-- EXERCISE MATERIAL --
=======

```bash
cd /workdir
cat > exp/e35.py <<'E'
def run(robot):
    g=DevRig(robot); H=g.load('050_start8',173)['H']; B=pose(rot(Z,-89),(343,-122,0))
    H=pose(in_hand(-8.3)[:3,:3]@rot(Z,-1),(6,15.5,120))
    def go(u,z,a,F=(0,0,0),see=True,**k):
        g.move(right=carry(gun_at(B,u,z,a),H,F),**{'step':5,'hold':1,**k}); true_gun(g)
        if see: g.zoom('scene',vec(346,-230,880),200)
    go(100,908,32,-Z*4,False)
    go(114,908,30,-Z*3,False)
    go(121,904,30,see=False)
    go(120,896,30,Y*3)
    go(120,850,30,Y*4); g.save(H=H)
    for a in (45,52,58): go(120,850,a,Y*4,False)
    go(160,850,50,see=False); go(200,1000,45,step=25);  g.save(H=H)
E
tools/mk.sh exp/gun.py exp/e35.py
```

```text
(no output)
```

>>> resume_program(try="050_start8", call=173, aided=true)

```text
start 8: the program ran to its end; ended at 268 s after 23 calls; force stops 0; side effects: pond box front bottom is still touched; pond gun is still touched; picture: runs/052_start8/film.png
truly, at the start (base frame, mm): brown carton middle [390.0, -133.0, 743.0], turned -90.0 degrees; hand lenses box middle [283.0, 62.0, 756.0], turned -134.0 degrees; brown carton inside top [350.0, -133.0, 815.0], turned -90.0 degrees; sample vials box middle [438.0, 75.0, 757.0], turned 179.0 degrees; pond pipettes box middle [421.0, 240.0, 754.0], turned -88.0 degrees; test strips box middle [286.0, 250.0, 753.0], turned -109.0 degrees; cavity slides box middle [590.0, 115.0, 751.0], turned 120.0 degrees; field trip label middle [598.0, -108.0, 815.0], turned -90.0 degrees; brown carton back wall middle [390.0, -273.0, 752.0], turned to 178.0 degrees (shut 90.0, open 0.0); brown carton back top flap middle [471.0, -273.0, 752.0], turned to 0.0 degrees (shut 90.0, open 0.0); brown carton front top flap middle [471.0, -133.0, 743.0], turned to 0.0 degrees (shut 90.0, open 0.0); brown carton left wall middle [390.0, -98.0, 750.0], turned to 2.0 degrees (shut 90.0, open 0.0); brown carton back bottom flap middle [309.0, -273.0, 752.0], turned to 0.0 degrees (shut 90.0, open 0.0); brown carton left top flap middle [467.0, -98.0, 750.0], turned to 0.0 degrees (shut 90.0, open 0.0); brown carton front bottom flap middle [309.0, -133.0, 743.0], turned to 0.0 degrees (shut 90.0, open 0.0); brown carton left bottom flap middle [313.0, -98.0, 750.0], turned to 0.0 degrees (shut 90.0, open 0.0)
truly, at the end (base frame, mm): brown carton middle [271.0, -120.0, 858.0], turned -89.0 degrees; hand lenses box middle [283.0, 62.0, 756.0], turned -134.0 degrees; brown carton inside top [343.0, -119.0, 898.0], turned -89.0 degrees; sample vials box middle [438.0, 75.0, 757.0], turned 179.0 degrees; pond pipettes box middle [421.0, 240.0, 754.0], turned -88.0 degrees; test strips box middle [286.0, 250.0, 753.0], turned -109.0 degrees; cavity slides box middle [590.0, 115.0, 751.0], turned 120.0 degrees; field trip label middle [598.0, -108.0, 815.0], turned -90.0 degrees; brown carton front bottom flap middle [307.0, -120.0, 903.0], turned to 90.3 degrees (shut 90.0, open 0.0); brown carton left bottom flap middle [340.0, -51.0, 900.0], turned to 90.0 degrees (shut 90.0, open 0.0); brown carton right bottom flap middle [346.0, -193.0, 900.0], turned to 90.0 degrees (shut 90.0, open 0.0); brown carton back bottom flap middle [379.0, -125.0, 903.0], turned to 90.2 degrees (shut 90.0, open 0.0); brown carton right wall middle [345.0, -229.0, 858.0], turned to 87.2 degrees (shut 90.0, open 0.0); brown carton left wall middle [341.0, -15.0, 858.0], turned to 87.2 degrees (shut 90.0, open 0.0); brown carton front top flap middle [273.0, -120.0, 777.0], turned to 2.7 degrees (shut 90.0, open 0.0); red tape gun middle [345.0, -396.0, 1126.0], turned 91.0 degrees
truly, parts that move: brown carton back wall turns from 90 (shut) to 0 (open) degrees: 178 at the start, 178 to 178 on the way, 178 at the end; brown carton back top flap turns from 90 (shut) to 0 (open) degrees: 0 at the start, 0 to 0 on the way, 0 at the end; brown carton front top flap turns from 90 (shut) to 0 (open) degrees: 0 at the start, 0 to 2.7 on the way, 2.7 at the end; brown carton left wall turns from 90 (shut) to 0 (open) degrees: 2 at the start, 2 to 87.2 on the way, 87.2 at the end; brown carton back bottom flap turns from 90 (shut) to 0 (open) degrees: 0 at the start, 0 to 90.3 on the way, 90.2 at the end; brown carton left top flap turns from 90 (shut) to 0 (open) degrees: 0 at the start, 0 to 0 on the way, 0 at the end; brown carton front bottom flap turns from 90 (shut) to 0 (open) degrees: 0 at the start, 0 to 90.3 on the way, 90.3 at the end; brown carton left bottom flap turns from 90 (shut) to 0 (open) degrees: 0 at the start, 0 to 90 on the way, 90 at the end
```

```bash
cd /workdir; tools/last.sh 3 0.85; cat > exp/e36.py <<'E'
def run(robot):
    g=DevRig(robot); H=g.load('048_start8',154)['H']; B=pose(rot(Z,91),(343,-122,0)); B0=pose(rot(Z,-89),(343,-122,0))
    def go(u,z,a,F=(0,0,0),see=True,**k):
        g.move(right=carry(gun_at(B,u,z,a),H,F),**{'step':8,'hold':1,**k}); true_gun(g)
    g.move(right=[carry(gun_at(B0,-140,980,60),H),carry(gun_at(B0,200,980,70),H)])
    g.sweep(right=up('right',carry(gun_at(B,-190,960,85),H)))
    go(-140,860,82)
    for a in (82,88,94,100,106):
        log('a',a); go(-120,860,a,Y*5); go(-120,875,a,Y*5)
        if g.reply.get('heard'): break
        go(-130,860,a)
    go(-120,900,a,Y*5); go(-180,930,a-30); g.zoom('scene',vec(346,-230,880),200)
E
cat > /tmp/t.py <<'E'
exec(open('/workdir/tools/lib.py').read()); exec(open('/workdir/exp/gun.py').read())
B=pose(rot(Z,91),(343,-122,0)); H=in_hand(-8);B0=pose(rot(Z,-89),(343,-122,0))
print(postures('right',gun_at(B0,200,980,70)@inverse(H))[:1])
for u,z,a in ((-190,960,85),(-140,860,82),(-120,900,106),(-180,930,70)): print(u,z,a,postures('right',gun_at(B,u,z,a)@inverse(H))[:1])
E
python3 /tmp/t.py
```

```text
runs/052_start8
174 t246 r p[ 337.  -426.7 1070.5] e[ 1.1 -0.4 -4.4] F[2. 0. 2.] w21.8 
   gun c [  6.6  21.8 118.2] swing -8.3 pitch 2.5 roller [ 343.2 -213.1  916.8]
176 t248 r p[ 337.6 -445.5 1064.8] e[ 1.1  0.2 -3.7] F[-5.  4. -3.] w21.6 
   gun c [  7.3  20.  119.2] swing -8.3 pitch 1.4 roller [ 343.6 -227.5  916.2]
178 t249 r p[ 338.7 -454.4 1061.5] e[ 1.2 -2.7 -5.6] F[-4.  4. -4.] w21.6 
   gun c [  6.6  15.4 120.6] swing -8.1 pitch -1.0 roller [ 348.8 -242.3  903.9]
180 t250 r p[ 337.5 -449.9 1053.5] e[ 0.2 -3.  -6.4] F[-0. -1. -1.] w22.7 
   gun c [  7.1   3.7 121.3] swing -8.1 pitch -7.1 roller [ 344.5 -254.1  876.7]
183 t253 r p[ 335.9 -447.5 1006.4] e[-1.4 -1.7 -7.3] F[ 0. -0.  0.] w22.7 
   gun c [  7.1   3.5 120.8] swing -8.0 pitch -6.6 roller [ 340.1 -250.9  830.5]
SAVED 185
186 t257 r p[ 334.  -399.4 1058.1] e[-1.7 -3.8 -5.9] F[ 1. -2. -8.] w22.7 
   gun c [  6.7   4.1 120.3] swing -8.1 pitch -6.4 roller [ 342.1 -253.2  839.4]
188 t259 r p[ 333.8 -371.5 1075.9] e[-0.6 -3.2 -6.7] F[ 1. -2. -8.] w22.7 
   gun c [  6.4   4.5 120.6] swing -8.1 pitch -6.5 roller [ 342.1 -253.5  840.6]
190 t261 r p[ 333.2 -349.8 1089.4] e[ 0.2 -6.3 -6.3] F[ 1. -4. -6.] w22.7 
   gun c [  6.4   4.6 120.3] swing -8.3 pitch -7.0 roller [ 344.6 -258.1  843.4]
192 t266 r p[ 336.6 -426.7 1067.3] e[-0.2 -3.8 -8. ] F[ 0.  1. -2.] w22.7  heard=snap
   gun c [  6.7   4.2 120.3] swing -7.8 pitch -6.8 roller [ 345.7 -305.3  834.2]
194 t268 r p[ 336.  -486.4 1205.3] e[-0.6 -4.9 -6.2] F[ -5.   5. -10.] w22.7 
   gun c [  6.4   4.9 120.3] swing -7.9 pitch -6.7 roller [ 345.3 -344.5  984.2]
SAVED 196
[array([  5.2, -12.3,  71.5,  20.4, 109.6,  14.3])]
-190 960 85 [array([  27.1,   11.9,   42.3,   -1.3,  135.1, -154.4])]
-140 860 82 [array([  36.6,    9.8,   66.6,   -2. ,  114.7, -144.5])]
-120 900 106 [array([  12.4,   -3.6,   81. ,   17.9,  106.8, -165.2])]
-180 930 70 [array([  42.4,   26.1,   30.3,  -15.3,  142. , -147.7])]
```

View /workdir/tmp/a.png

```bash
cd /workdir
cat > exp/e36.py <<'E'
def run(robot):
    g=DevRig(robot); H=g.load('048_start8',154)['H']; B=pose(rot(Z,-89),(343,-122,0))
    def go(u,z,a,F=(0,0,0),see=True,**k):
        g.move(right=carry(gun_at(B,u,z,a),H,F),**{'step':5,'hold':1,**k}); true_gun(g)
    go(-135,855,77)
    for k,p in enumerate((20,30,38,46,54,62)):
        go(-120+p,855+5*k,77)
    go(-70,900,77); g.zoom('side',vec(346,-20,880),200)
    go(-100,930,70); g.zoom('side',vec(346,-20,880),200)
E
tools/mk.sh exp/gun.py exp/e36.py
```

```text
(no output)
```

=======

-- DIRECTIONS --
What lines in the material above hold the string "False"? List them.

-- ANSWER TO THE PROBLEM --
    go(100,908,32,-Z*4,False)
    go(114,908,30,-Z*3,False)
    go(121,904,30,see=False)
    for a in (45,52,58): go(120,850,a,Y*4,False)
    go(160,850,50,see=False); go(200,1000,45,step=25);  g.save(H=H)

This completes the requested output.